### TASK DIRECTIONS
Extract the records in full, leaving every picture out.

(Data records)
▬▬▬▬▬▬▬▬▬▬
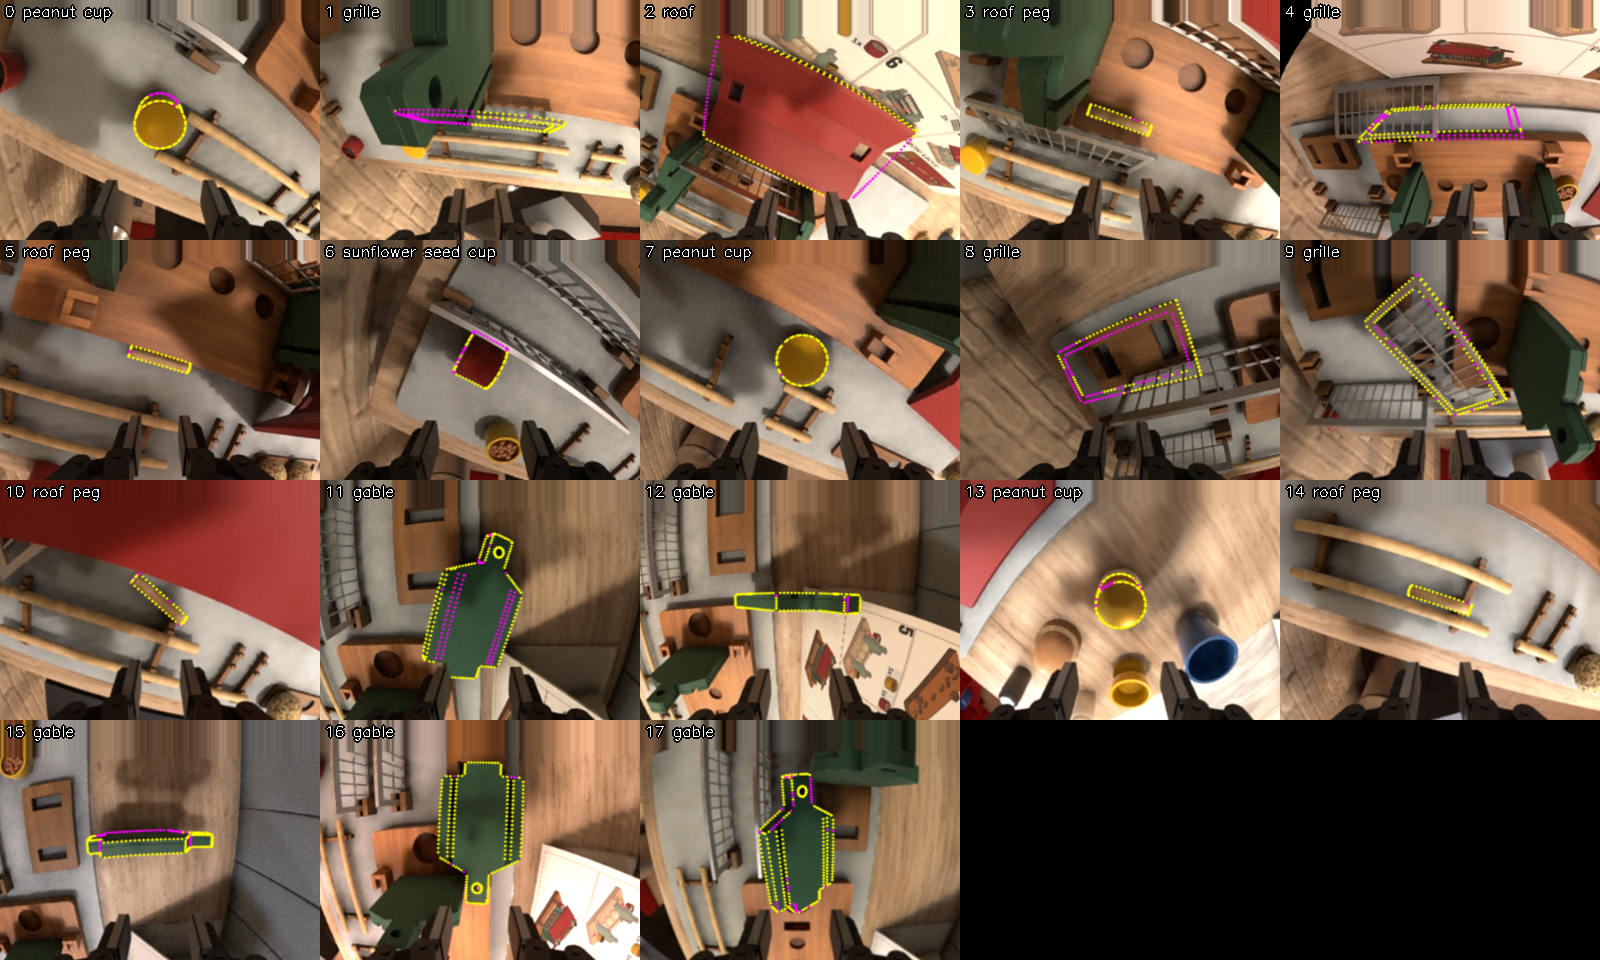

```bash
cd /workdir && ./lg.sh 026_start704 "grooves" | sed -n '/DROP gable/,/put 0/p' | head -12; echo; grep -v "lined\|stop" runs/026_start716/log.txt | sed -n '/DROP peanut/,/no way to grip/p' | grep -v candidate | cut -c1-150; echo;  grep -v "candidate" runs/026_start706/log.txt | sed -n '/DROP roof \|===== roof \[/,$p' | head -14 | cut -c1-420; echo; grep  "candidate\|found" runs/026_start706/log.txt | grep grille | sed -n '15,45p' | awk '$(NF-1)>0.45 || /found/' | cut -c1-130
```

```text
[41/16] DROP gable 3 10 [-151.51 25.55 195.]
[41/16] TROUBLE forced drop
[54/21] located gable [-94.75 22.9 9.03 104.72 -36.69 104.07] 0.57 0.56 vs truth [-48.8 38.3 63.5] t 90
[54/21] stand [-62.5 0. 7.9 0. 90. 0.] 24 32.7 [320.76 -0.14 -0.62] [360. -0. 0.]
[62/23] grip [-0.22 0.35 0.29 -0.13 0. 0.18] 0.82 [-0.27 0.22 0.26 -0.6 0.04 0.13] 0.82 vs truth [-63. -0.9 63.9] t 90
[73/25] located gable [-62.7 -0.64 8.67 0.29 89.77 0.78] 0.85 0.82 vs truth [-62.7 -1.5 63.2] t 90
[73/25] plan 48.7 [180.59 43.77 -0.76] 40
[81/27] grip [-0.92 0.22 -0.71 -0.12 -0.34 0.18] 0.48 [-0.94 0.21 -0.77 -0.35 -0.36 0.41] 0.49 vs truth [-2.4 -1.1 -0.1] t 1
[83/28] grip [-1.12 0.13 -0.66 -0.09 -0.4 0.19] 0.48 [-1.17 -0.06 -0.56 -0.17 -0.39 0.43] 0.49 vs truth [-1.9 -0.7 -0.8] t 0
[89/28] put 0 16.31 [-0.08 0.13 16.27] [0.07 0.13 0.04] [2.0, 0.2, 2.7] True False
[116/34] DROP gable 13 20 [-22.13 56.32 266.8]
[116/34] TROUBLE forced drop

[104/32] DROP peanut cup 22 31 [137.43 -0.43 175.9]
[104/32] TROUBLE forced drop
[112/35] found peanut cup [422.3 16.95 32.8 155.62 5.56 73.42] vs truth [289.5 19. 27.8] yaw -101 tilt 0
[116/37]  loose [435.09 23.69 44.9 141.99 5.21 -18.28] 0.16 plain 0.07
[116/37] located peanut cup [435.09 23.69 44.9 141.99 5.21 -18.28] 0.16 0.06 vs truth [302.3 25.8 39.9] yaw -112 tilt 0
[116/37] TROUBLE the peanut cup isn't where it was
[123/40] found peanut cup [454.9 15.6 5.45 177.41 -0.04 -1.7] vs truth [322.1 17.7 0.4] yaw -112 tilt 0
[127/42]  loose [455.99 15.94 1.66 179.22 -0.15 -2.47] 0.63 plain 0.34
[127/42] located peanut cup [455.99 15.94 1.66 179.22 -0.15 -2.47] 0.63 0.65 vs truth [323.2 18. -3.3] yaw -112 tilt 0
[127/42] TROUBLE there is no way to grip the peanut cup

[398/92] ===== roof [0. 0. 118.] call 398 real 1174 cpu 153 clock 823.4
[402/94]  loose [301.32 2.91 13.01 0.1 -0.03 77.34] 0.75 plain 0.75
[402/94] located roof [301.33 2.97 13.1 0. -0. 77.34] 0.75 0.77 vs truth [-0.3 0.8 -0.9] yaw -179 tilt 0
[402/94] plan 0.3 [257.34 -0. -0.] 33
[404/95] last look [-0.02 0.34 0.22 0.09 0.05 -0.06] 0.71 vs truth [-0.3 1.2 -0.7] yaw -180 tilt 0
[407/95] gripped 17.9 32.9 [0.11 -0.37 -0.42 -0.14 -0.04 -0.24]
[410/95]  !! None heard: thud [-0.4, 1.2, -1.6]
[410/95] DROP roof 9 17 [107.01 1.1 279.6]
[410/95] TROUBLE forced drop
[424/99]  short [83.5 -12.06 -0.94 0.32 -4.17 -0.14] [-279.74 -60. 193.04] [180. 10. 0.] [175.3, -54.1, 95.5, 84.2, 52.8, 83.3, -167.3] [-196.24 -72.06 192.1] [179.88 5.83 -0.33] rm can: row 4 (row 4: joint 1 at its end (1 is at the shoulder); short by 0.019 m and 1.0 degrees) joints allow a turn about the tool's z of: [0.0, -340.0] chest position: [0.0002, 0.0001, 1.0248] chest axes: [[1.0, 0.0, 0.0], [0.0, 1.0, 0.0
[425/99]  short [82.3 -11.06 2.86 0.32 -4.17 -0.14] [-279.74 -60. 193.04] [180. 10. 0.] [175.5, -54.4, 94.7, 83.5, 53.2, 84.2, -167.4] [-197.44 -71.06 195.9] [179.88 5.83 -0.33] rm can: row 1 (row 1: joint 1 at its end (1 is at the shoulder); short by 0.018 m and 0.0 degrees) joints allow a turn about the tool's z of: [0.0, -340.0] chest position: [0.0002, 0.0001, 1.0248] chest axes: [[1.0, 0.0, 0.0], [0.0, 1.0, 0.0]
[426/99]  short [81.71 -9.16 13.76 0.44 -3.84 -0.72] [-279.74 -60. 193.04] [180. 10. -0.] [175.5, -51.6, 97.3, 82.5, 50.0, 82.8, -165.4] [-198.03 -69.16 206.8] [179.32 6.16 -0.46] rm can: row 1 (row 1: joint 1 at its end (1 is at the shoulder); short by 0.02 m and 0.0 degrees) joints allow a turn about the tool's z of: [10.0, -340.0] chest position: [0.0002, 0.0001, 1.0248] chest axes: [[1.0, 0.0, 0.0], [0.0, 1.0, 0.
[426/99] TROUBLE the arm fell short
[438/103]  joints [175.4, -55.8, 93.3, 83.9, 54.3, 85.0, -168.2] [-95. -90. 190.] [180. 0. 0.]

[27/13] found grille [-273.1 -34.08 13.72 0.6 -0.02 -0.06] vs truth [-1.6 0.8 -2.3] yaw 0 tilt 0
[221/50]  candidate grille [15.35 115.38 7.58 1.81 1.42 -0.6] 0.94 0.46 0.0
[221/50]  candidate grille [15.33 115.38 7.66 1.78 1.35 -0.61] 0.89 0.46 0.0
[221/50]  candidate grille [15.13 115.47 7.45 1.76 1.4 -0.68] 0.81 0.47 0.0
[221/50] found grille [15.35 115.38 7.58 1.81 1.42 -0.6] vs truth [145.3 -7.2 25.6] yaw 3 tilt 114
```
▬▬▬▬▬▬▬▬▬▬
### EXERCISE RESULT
```bash
cd /workdir && ./lg.sh 026_start704 "grooves" | sed -n '/DROP gable/,/put 0/p' | head -12; echo; grep -v "lined\|stop" runs/026_start716/log.txt | sed -n '/DROP peanut/,/no way to grip/p' | grep -v candidate | cut -c1-150; echo;  grep -v "candidate" runs/026_start706/log.txt | sed -n '/DROP roof \|===== roof \[/,$p' | head -14 | cut -c1-420; echo; grep  "candidate\|found" runs/026_start706/log.txt | grep grille | sed -n '15,45p' | awk '$(NF-1)>0.45 || /found/' | cut -c1-130
```

```text
[41/16] DROP gable 3 10 [-151.51 25.55 195.]
[41/16] TROUBLE forced drop
[54/21] located gable [-94.75 22.9 9.03 104.72 -36.69 104.07] 0.57 0.56 vs truth [-48.8 38.3 63.5] t 90
[54/21] stand [-62.5 0. 7.9 0. 90. 0.] 24 32.7 [320.76 -0.14 -0.62] [360. -0. 0.]
[62/23] grip [-0.22 0.35 0.29 -0.13 0. 0.18] 0.82 [-0.27 0.22 0.26 -0.6 0.04 0.13] 0.82 vs truth [-63. -0.9 63.9] t 90
[73/25] located gable [-62.7 -0.64 8.67 0.29 89.77 0.78] 0.85 0.82 vs truth [-62.7 -1.5 63.2] t 90
[73/25] plan 48.7 [180.59 43.77 -0.76] 40
[81/27] grip [-0.92 0.22 -0.71 -0.12 -0.34 0.18] 0.48 [-0.94 0.21 -0.77 -0.35 -0.36 0.41] 0.49 vs truth [-2.4 -1.1 -0.1] t 1
[83/28] grip [-1.12 0.13 -0.66 -0.09 -0.4 0.19] 0.48 [-1.17 -0.06 -0.56 -0.17 -0.39 0.43] 0.49 vs truth [-1.9 -0.7 -0.8] t 0
[89/28] put 0 16.31 [-0.08 0.13 16.27] [0.07 0.13 0.04] [2.0, 0.2, 2.7] True False
[116/34] DROP gable 13 20 [-22.13 56.32 266.8]
[116/34] TROUBLE forced drop

[104/32] DROP peanut cup 22 31 [137.43 -0.43 175.9]
[104/32] TROUBLE forced drop
[112/35] found peanut cup [422.3 16.95 32.8 155.62 5.56 73.42] vs truth [289.5 19. 27.8] yaw -101 tilt 0
[116/37]  loose [435.09 23.69 44.9 141.99 5.21 -18.28] 0.16 plain 0.07
[116/37] located peanut cup [435.09 23.69 44.9 141.99 5.21 -18.28] 0.16 0.06 vs truth [302.3 25.8 39.9] yaw -112 tilt 0
[116/37] TROUBLE the peanut cup isn't where it was
[123/40] found peanut cup [454.9 15.6 5.45 177.41 -0.04 -1.7] vs truth [322.1 17.7 0.4] yaw -112 tilt 0
[127/42]  loose [455.99 15.94 1.66 179.22 -0.15 -2.47] 0.63 plain 0.34
[127/42] located peanut cup [455.99 15.94 1.66 179.22 -0.15 -2.47] 0.63 0.65 vs truth [323.2 18. -3.3] yaw -112 tilt 0
[127/42] TROUBLE there is no way to grip the peanut cup

[398/92] ===== roof [0. 0. 118.] call 398 real 1174 cpu 153 clock 823.4
[402/94]  loose [301.32 2.91 13.01 0.1 -0.03 77.34] 0.75 plain 0.75
[402/94] located roof [301.33 2.97 13.1 0. -0. 77.34] 0.75 0.77 vs truth [-0.3 0.8 -0.9] yaw -179 tilt 0
[402/94] plan 0.3 [257.34 -0. -0.] 33
[404/95] last look [-0.02 0.34 0.22 0.09 0.05 -0.06] 0.71 vs truth [-0.3 1.2 -0.7] yaw -180 tilt 0
[407/95] gripped 17.9 32.9 [0.11 -0.37 -0.42 -0.14 -0.04 -0.24]
[410/95]  !! None heard: thud [-0.4, 1.2, -1.6]
[410/95] DROP roof 9 17 [107.01 1.1 279.6]
[410/95] TROUBLE forced drop
[424/99]  short [83.5 -12.06 -0.94 0.32 -4.17 -0.14] [-279.74 -60. 193.04] [180. 10. 0.] [175.3, -54.1, 95.5, 84.2, 52.8, 83.3, -167.3] [-196.24 -72.06 192.1] [179.88 5.83 -0.33] rm can: row 4 (row 4: joint 1 at its end (1 is at the shoulder); short by 0.019 m and 1.0 degrees) joints allow a turn about the tool's z of: [0.0, -340.0] chest position: [0.0002, 0.0001, 1.0248] chest axes: [[1.0, 0.0, 0.0], [0.0, 1.0, 0.0
[425/99]  short [82.3 -11.06 2.86 0.32 -4.17 -0.14] [-279.74 -60. 193.04] [180. 10. 0.] [175.5, -54.4, 94.7, 83.5, 53.2, 84.2, -167.4] [-197.44 -71.06 195.9] [179.88 5.83 -0.33] rm can: row 1 (row 1: joint 1 at its end (1 is at the shoulder); short by 0.018 m and 0.0 degrees) joints allow a turn about the tool's z of: [0.0, -340.0] chest position: [0.0002, 0.0001, 1.0248] chest axes: [[1.0, 0.0, 0.0], [0.0, 1.0, 0.0]
[426/99]  short [81.71 -9.16 13.76 0.44 -3.84 -0.72] [-279.74 -60. 193.04] [180. 10. -0.] [175.5, -51.6, 97.3, 82.5, 50.0, 82.8, -165.4] [-198.03 -69.16 206.8] [179.32 6.16 -0.46] rm can: row 1 (row 1: joint 1 at its end (1 is at the shoulder); short by 0.02 m and 0.0 degrees) joints allow a turn about the tool's z of: [10.0, -340.0] chest position: [0.0002, 0.0001, 1.0248] chest axes: [[1.0, 0.0, 0.0], [0.0, 1.0, 0.
[426/99] TROUBLE the arm fell short
[438/103]  joints [175.4, -55.8, 93.3, 83.9, 54.3, 85.0, -168.2] [-95. -90. 190.] [180. 0. 0.]

[27/13] found grille [-273.1 -34.08 13.72 0.6 -0.02 -0.06] vs truth [-1.6 0.8 -2.3] yaw 0 tilt 0
[221/50]  candidate grille [15.35 115.38 7.58 1.81 1.42 -0.6] 0.94 0.46 0.0
[221/50]  candidate grille [15.33 115.38 7.66 1.78 1.35 -0.61] 0.89 0.46 0.0
[221/50]  candidate grille [15.13 115.47 7.45 1.76 1.4 -0.68] 0.81 0.47 0.0
[221/50] found grille [15.35 115.38 7.58 1.81 1.42 -0.6] vs truth [145.3 -7.2 25.6] yaw 3 tilt 114
```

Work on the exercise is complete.